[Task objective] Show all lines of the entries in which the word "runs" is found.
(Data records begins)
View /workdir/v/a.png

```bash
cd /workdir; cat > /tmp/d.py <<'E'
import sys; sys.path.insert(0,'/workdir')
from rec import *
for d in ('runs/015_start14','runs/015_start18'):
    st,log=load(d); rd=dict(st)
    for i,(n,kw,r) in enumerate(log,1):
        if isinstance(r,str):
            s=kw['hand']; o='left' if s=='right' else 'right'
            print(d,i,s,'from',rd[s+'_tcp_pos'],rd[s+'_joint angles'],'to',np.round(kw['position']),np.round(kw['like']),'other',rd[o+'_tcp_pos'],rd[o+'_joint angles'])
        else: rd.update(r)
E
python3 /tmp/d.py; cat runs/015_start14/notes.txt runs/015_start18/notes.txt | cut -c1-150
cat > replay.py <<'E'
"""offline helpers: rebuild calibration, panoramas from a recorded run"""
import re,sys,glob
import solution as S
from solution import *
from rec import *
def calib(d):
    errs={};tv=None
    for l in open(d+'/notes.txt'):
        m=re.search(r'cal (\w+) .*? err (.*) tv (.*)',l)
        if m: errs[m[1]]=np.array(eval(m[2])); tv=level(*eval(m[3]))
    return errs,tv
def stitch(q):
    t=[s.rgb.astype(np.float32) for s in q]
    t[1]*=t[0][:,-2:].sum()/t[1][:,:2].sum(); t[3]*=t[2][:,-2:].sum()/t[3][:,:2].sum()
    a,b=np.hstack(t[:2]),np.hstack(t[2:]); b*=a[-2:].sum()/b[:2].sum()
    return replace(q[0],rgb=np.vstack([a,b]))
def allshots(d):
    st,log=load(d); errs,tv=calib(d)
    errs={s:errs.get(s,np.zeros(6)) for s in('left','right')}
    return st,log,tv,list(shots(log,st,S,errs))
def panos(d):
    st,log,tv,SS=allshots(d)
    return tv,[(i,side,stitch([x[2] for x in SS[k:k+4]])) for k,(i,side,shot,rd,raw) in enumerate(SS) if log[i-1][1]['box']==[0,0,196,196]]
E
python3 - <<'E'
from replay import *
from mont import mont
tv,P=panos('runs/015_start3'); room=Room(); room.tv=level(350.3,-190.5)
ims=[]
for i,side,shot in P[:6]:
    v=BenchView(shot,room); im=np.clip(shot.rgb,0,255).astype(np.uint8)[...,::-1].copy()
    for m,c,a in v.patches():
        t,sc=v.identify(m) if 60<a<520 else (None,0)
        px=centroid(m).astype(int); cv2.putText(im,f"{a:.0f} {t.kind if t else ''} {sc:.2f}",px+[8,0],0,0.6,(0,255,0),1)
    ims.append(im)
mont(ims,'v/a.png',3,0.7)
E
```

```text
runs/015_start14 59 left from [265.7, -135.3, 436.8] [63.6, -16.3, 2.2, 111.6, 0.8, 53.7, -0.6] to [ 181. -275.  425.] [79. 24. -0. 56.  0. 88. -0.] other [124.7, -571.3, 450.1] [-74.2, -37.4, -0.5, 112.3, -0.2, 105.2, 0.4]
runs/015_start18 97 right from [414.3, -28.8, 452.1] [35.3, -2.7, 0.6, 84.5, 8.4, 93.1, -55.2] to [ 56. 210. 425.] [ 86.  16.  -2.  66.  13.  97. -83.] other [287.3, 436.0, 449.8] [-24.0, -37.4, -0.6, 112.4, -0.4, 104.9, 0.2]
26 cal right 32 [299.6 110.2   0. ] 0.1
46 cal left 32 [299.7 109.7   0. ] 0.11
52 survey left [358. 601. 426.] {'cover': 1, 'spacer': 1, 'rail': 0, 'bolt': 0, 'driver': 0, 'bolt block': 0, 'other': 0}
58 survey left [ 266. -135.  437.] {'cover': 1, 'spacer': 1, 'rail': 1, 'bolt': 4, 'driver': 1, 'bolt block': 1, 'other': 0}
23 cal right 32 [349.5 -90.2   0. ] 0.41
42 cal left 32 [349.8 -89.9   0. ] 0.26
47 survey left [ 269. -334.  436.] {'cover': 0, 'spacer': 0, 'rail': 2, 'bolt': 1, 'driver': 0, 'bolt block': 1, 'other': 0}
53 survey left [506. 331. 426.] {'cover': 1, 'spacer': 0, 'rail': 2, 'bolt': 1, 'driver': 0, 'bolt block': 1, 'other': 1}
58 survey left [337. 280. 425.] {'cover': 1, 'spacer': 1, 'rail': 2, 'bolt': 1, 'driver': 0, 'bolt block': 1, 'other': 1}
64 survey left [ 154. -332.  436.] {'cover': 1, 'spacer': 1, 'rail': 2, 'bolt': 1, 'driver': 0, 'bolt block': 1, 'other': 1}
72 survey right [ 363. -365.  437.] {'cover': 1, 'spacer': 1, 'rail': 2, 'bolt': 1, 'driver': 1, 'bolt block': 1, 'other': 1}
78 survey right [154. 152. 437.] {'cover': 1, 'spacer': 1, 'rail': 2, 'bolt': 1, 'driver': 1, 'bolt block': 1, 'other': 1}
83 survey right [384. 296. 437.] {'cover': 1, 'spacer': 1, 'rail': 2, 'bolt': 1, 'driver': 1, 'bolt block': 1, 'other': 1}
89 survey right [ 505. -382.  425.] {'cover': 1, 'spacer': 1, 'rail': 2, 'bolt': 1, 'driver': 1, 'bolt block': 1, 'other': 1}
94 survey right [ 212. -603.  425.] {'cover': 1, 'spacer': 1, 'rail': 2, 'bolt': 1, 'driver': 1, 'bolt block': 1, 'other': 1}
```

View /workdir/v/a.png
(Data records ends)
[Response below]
for d in ('runs/015_start14','runs/015_start18'):
python3 /tmp/d.py; cat runs/015_start14/notes.txt runs/015_start18/notes.txt | cut -c1-150
tv,P=panos('runs/015_start3'); room=Room(); room.tv=level(350.3,-190.5)
runs/015_start14 59 left from [265.7, -135.3, 436.8] [63.6, -16.3, 2.2, 111.6, 0.8, 53.7, -0.6] to [ 181. -275.  425.] [79. 24. -0. 56.  0. 88. -0.] other [124.7, -571.3, 450.1] [-74.2, -37.4, -0.5, 112.3, -0.2, 105.2, 0.4]
runs/015_start18 97 right from [414.3, -28.8, 452.1] [35.3, -2.7, 0.6, 84.5, 8.4, 93.1, -55.2] to [ 56. 210. 425.] [ 86.  16.  -2.  66.  13.  97. -83.] other [287.3, 436.0, 449.8] [-24.0, -37.4, -0.6, 112.4, -0.4, 104.9, 0.2]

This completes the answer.